The installations are all over the city, and we didn't even see half of them, so we hope to return tonight (see below),  However, even if we don't see the rest, it was worth going in just for Les Lumineoles, below, in Piccadilly.

This installation of huge creatures, a cross between fish and spaceships, was created by the French company Porte Par Le Vent   When you're actually there beneath them, they seem awfully large, and they do look alive. The music that accompanies them (not clear on my video, sadly) enhanced the unearthly atmosphere.

Actually, the creatures are kites. I spotted one of the operators.

My second favourite installation, in Regent Street, was Keyframes, by the French group LAPS. This video is part of a much longer musical show, in which these little figures can be anything from ballet dancers to computer games.  Here, as the music suggests, they are being a computer game.

Onlookers absolutely loved this one.  It was so dark that I couldn't get good pictures of their enchanted faces, but this is typical.  I could feel a huge smile over my own face, too.

In St. James' Square, illuminated human figures sat on top of buildings or floated amongst the trees.

This is how they looked a little closer up.  As you walked towards them, they seemed to be moving against the dark sky. 

This installation was called "The Time Travellers", and it's by Cedric le Bourgne - check out the amazing bird picture on his website, here.  If you notice a certain French slant to the names, I think it might be because France seems to go in for light installations. We've often seen Son et Lumiere presentations on visits to France, and I think they have them in other places too. But this festival is a first for London.

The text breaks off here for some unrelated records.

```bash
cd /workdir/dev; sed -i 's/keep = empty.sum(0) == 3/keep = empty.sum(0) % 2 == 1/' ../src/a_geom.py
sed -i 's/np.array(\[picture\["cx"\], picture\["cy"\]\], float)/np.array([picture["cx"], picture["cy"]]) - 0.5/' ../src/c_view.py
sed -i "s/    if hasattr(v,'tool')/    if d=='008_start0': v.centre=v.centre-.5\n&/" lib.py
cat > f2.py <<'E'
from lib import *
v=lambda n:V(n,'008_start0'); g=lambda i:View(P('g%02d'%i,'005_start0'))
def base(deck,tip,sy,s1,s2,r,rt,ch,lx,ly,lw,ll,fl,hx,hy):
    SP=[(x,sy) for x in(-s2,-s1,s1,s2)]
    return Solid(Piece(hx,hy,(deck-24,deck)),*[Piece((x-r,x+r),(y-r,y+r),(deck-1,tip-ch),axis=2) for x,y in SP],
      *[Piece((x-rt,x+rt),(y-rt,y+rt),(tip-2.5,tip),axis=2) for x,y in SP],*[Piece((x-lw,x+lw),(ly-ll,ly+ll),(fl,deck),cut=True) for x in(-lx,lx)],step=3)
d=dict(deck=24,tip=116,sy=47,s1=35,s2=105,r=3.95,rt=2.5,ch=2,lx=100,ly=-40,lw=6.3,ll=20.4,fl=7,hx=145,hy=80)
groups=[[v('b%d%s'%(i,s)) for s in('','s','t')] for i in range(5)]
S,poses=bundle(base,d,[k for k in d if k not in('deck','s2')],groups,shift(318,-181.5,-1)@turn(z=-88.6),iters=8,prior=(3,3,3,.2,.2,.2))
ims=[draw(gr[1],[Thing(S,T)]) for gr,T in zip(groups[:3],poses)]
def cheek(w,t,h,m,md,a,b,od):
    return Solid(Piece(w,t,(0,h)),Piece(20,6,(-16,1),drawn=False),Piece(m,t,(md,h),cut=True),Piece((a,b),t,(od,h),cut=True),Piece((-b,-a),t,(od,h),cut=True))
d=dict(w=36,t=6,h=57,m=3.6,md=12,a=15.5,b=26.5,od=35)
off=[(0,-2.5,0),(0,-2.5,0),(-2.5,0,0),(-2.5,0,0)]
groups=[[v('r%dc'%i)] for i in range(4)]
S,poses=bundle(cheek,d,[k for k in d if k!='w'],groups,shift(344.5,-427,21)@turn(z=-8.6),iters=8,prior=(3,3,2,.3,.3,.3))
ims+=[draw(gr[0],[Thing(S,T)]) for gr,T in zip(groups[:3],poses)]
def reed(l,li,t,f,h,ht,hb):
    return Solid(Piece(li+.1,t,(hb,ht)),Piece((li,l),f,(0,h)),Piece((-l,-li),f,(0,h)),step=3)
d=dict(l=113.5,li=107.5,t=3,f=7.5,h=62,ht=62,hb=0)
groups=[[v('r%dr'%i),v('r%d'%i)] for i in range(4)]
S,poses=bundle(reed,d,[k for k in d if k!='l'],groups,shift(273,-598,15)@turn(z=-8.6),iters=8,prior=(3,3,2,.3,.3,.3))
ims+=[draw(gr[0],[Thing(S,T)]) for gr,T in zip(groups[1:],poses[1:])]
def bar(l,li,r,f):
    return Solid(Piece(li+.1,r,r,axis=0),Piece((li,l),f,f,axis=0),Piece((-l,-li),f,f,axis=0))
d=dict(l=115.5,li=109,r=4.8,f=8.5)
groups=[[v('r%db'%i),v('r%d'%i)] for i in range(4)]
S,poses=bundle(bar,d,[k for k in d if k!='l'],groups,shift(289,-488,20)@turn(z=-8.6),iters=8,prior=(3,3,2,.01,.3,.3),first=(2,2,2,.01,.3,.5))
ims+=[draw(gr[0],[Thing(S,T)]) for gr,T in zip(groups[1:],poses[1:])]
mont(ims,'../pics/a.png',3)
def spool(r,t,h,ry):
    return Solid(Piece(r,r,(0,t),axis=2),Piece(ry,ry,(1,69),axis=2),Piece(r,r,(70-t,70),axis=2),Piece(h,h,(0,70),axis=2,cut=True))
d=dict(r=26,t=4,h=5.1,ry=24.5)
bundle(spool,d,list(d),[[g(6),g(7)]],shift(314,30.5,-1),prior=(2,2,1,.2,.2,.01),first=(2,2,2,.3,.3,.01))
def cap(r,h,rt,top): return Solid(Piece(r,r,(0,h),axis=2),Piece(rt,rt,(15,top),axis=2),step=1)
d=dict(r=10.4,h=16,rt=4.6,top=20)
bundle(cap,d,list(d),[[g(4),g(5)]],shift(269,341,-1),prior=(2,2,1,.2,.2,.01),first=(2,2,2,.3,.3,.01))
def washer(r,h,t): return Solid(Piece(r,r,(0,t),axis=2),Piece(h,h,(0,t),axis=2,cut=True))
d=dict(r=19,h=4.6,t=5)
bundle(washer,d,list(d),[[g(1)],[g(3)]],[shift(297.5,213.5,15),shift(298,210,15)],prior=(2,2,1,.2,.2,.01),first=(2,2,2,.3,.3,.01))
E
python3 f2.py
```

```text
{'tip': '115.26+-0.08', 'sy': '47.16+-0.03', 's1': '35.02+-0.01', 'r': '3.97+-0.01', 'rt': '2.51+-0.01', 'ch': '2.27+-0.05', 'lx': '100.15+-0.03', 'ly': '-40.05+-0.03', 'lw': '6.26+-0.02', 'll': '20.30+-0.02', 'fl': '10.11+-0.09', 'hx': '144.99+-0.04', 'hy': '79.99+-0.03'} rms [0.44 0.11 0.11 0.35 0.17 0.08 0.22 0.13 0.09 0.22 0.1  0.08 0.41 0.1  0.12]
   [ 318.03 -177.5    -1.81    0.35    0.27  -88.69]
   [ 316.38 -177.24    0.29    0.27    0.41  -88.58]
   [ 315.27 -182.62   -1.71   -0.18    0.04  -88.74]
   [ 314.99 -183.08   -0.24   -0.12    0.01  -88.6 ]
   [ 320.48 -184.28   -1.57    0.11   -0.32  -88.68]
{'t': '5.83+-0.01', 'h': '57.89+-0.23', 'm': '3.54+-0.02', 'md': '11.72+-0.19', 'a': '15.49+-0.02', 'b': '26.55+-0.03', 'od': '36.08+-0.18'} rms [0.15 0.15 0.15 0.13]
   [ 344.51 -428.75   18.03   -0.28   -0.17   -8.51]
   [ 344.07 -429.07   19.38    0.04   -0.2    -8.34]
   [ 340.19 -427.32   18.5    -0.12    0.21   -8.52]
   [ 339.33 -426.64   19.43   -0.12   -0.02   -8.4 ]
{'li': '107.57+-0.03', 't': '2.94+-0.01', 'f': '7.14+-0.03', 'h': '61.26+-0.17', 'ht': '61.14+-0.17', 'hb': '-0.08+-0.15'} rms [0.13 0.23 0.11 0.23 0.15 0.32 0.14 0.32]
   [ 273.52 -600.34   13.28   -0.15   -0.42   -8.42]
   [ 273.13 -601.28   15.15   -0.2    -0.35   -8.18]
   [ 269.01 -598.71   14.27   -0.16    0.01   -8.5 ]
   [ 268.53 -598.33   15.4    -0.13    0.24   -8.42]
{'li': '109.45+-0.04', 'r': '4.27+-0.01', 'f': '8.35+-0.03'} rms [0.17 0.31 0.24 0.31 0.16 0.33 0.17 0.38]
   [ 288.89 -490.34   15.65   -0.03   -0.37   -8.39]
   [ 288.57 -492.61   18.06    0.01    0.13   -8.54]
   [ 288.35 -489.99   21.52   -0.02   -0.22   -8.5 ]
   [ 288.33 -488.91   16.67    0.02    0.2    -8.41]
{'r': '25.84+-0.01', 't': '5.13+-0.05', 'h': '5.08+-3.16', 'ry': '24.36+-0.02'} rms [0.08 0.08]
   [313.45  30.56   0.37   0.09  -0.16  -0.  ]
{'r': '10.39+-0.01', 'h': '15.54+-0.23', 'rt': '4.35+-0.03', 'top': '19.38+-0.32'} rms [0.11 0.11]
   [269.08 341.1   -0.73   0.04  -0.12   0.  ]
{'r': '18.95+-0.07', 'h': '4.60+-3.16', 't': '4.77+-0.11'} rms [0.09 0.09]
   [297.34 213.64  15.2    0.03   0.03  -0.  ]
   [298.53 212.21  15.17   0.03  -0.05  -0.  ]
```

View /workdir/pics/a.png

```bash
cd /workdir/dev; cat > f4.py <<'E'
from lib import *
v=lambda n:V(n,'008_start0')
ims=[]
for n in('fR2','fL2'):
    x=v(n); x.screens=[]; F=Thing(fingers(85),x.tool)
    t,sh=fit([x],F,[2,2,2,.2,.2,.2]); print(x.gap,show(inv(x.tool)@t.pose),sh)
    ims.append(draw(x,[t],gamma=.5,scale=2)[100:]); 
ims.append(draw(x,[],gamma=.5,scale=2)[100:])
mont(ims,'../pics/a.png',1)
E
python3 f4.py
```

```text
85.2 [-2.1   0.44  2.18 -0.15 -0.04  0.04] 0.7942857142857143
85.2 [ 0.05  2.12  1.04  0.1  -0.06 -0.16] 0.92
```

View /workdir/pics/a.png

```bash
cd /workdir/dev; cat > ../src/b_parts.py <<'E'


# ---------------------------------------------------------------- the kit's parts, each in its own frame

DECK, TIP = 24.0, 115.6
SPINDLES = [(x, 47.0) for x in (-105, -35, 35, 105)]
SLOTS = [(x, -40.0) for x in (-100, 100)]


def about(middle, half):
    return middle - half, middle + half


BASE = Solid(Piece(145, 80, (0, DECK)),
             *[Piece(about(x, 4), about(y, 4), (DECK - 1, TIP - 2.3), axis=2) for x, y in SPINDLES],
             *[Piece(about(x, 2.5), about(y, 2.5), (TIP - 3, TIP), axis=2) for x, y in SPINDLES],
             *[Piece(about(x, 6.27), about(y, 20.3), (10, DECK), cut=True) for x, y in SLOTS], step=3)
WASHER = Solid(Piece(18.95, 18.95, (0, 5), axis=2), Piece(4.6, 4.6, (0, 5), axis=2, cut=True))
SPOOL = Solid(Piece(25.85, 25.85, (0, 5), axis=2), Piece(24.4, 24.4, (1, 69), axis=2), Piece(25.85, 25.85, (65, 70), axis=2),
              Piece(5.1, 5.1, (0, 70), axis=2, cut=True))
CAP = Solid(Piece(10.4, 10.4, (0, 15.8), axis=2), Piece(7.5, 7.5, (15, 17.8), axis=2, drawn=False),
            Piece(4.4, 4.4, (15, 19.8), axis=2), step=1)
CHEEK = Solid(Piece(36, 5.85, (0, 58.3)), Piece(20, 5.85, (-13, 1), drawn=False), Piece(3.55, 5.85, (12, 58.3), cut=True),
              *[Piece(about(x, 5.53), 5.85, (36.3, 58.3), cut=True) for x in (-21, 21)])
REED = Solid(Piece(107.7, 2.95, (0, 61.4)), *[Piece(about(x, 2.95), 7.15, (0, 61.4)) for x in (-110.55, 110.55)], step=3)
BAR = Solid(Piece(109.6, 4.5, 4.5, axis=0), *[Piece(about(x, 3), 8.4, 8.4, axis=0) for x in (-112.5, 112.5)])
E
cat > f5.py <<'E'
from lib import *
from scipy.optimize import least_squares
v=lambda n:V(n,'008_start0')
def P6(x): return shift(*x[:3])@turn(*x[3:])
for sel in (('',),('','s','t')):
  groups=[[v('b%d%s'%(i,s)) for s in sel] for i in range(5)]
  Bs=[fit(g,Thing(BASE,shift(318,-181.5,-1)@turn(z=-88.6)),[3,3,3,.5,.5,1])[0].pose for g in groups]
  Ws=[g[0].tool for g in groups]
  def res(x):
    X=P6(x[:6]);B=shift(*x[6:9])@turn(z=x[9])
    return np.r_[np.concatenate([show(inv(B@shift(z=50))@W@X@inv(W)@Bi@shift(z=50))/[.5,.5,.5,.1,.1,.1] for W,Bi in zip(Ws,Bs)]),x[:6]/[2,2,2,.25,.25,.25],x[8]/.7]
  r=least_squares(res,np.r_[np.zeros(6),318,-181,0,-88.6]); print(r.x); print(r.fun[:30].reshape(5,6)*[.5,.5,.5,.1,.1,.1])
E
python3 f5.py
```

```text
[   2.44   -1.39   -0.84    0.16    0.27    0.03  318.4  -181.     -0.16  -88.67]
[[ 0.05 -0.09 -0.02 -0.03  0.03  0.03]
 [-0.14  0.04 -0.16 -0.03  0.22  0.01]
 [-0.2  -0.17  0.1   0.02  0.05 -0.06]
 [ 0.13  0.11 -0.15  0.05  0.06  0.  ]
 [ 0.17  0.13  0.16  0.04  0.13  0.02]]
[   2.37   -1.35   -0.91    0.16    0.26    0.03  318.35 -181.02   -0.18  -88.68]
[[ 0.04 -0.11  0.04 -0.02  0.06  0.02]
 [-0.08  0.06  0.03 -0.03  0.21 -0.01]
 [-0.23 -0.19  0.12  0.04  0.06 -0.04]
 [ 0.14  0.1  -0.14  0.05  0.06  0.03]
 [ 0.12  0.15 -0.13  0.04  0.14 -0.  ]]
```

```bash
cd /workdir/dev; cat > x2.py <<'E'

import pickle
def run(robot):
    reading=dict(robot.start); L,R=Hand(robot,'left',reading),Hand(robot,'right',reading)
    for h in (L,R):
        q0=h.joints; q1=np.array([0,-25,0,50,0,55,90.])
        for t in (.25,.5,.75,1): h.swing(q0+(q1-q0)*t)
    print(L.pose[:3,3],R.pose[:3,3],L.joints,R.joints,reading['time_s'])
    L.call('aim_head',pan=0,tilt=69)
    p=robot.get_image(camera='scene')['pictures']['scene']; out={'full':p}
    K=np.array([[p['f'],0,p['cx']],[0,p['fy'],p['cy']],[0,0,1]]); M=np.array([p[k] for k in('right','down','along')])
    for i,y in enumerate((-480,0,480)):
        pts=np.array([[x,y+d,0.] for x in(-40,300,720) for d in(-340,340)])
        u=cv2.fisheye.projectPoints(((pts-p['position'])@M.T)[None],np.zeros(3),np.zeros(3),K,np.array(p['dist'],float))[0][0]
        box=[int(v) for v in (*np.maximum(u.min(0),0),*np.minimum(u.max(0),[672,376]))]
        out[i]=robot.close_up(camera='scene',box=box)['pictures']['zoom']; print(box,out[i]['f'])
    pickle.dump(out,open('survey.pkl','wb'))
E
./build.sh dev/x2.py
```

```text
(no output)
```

It was all but impossible to get through the four small gates into St James' Square at first, but the crowds were good natured and formed themselves into the traditional tube train queuing routine - walk on the right - and in the end everyone managed to squeeze into the more spacious park through the narrow little gates. And what a relief it was to get inside. Then, all you had to do was get out afterwards....

I don't think the organisers can have been expecting anything like this number of spectators, because little thought seemed to have been given to finding sensible and practical places to site some of the installations.  We wanted to see Deepa Man-Kler's "Neon Dogs", but it was at ground floor level in a shop window past which ran a none-too-wide pavement.  What with people trying to see the installation, or walk past on the pavement, and not get knocked off into the traffic, this ended up as another one we simply couldn't manage to see.

Apparently the installations at Kings Cross had to be switched off last night because of overcrowding.    T and I want to see them though, so we might get along early this evening. I don't know how we will get to Kings Cross without the tube. There aren't any buses going there from here.  Perhaps we will drive to a tube station on a line that IS open - if you can park. Or maybe we should just walk - it is walkable (just).

Today, I'm trying to get the details of a trip to Iceland sorted out.  Iceland in February might not be everyone's cup of tea but it sounds as if my trip will be very interesting, although very short.  Hope the bug has gone by then.  T and I can't believe how it is lingering. If it wasn't both of us we would start to wonder if there was something wrong with our immune systems, but it is much better than it was a couple of weeks ago, and for that I am grateful.